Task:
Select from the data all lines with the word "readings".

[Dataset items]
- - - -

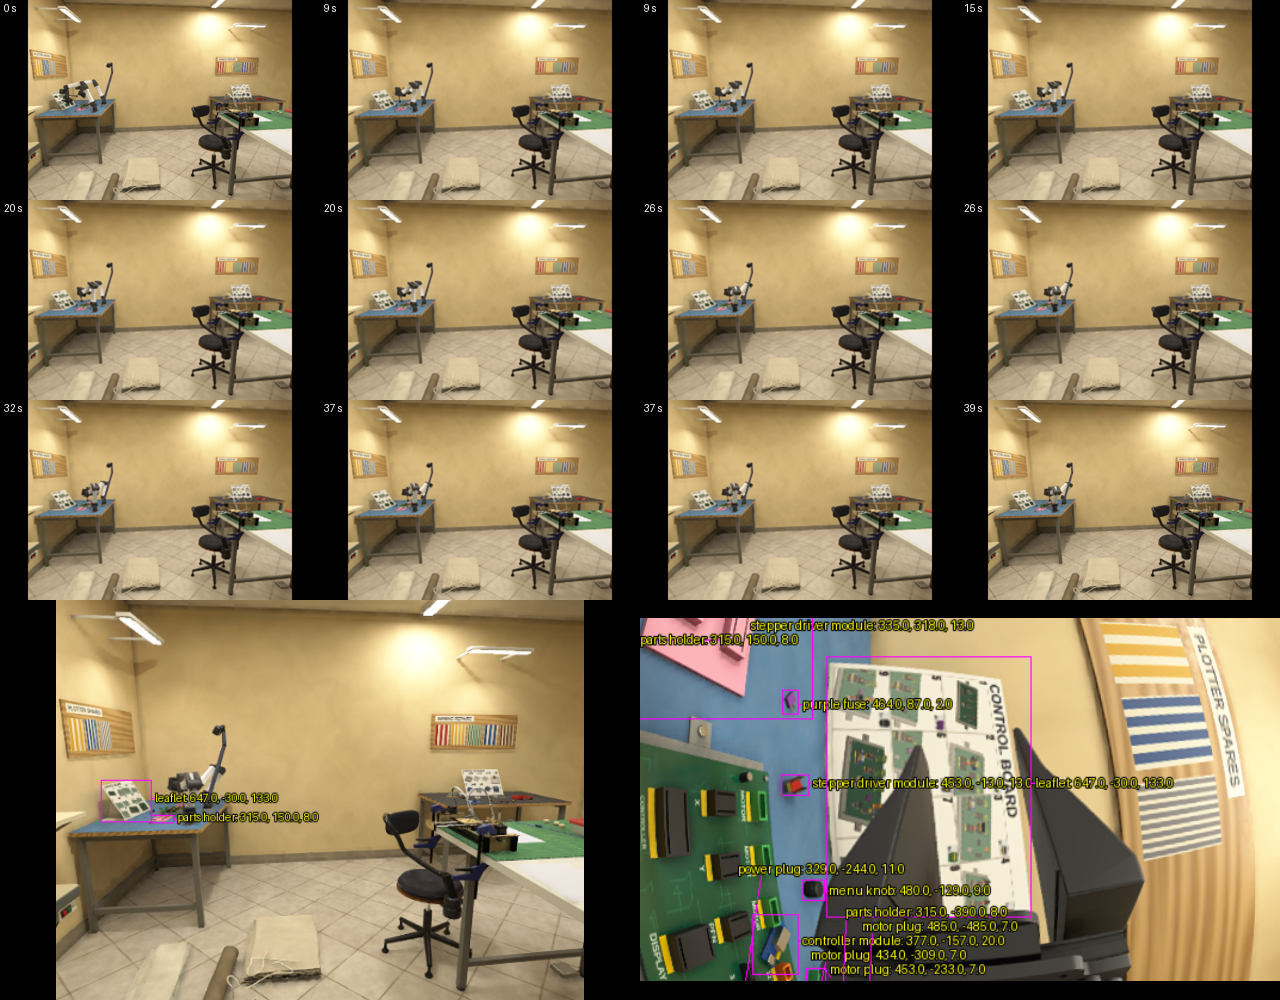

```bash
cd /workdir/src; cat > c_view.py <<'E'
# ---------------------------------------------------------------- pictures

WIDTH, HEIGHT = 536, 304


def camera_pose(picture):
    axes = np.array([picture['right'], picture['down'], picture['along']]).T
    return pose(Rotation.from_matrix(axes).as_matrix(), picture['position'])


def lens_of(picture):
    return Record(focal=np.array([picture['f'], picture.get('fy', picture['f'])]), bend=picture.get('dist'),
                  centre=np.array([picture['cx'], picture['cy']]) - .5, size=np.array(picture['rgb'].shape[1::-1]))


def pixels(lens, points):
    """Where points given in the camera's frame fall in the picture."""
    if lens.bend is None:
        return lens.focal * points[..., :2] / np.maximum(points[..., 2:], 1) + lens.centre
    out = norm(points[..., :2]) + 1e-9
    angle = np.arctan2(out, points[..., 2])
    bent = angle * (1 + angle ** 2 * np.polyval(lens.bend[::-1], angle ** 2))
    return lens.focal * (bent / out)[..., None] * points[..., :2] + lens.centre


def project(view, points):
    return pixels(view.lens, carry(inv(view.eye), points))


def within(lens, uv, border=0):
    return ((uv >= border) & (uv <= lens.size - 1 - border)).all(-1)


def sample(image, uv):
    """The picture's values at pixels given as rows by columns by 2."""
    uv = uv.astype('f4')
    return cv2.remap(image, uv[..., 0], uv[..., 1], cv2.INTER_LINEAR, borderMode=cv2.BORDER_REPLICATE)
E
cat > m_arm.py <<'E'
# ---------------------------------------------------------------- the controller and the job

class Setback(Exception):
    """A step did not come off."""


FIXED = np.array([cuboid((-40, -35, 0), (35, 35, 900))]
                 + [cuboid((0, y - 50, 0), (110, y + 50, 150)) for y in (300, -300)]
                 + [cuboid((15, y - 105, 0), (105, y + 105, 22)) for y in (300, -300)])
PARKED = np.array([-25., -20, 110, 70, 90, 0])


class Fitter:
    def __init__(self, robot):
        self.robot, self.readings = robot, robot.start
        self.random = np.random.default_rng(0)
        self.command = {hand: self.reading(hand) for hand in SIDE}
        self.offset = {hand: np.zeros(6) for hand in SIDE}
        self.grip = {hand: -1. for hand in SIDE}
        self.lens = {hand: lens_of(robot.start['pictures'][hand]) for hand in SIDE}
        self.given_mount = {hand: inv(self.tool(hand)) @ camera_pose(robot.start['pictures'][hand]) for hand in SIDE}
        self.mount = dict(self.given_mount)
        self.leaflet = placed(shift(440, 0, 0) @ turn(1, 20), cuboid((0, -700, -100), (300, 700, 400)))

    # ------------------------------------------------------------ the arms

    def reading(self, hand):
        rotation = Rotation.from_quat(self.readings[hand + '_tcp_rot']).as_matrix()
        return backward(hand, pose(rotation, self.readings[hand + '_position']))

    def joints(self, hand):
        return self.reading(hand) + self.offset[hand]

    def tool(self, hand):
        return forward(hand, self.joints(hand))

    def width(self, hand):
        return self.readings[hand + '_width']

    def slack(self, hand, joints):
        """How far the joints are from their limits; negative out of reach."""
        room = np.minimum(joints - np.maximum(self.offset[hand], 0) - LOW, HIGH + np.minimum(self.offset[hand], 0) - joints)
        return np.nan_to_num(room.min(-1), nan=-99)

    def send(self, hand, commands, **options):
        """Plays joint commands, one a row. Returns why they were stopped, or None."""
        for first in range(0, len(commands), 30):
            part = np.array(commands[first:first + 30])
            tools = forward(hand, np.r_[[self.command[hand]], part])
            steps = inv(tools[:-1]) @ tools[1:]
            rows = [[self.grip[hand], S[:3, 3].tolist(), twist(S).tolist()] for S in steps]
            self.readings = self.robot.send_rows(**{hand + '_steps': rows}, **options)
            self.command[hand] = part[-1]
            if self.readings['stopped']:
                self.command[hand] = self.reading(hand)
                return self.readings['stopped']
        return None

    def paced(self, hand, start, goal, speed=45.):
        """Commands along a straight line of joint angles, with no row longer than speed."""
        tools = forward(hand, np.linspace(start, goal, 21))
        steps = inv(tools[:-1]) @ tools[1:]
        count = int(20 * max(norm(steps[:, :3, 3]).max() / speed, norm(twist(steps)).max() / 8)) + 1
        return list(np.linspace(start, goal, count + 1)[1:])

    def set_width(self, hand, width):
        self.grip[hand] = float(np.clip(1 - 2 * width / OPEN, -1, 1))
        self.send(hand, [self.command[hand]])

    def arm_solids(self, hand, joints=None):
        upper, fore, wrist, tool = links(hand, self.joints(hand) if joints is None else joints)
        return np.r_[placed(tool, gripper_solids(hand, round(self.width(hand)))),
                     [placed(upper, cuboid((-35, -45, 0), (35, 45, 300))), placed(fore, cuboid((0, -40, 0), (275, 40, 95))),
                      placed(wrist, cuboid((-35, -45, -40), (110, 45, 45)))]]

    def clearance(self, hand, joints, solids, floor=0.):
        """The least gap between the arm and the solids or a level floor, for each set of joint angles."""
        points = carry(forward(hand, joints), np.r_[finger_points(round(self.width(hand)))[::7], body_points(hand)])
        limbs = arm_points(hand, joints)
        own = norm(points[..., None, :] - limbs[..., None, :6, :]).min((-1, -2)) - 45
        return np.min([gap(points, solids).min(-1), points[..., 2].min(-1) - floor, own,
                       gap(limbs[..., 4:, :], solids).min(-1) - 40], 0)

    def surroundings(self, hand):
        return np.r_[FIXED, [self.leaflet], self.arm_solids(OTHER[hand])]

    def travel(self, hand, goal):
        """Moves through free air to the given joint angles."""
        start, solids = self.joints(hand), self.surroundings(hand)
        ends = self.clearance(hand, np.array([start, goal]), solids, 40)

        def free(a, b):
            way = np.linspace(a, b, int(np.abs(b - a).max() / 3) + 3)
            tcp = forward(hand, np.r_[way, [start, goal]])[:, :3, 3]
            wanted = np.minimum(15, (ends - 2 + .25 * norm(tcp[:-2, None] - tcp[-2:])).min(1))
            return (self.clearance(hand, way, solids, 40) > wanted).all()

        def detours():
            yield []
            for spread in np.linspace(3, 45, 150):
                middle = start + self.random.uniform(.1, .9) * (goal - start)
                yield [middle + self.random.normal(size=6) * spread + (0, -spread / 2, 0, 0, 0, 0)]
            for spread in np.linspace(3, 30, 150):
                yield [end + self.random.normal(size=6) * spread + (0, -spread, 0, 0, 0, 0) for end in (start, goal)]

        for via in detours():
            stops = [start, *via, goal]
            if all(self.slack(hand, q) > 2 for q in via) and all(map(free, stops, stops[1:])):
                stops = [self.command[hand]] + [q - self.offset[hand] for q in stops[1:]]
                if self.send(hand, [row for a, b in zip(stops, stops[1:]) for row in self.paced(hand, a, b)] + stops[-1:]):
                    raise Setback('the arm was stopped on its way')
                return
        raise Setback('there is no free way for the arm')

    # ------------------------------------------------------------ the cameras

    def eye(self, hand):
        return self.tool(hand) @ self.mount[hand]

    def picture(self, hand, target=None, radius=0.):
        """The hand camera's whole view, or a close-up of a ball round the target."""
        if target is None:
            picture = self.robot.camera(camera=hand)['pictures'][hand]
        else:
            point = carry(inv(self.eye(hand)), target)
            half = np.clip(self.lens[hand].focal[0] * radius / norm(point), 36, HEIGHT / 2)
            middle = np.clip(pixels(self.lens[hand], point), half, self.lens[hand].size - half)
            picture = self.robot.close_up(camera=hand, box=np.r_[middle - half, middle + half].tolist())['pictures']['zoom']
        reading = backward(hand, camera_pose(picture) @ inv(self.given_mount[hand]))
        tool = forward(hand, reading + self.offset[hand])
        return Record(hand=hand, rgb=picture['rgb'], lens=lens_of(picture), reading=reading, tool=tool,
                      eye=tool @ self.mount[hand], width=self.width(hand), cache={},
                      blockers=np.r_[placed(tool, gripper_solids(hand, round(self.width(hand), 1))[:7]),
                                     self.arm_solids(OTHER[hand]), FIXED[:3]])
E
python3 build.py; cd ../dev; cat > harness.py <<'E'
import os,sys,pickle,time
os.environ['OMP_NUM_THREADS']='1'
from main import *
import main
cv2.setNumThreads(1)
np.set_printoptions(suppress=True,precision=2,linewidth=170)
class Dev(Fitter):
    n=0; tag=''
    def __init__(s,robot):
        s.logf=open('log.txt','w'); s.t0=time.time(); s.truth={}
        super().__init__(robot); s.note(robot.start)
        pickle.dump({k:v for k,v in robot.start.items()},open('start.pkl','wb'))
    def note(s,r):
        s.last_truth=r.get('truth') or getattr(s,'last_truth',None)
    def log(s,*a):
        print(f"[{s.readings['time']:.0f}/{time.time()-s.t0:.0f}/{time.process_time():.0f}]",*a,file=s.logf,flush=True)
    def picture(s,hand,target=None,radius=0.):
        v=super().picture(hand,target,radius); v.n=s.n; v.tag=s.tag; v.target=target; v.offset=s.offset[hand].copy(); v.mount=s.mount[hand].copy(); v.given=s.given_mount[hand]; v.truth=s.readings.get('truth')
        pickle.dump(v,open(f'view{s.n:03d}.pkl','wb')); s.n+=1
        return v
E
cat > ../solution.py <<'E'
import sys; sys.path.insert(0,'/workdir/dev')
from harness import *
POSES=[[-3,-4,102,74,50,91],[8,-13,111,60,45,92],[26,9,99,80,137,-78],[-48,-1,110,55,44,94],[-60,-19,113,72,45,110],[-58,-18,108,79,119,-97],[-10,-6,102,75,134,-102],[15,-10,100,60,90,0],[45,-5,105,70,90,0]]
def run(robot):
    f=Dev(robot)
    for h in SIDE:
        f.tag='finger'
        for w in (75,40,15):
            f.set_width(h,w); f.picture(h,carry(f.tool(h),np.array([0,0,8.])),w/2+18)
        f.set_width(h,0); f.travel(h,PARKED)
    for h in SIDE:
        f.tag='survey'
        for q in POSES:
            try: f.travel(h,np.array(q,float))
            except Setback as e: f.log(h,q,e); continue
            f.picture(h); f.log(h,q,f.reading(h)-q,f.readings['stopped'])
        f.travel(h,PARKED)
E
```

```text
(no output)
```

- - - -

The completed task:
        self.robot, self.readings = robot, robot.start
        rotation = Rotation.from_quat(self.readings[hand + '_tcp_rot']).as_matrix()
        return backward(hand, pose(rotation, self.readings[hand + '_position']))
        return self.readings[hand + '_width']
            self.readings = self.robot.send_rows(**{hand + '_steps': rows}, **options)
            if self.readings['stopped']:
                return self.readings['stopped']
        print(f"[{s.readings['time']:.0f}/{time.time()-s.t0:.0f}/{time.process_time():.0f}]",*a,file=s.logf,flush=True)
        v=super().picture(hand,target,radius); v.n=s.n; v.tag=s.tag; v.target=target; v.offset=s.offset[hand].copy(); v.mount=s.mount[hand].copy(); v.given=s.given_mount[hand]; v.truth=s.readings.get('truth')
            f.picture(h); f.log(h,q,f.reading(h)-q,f.readings['stopped'])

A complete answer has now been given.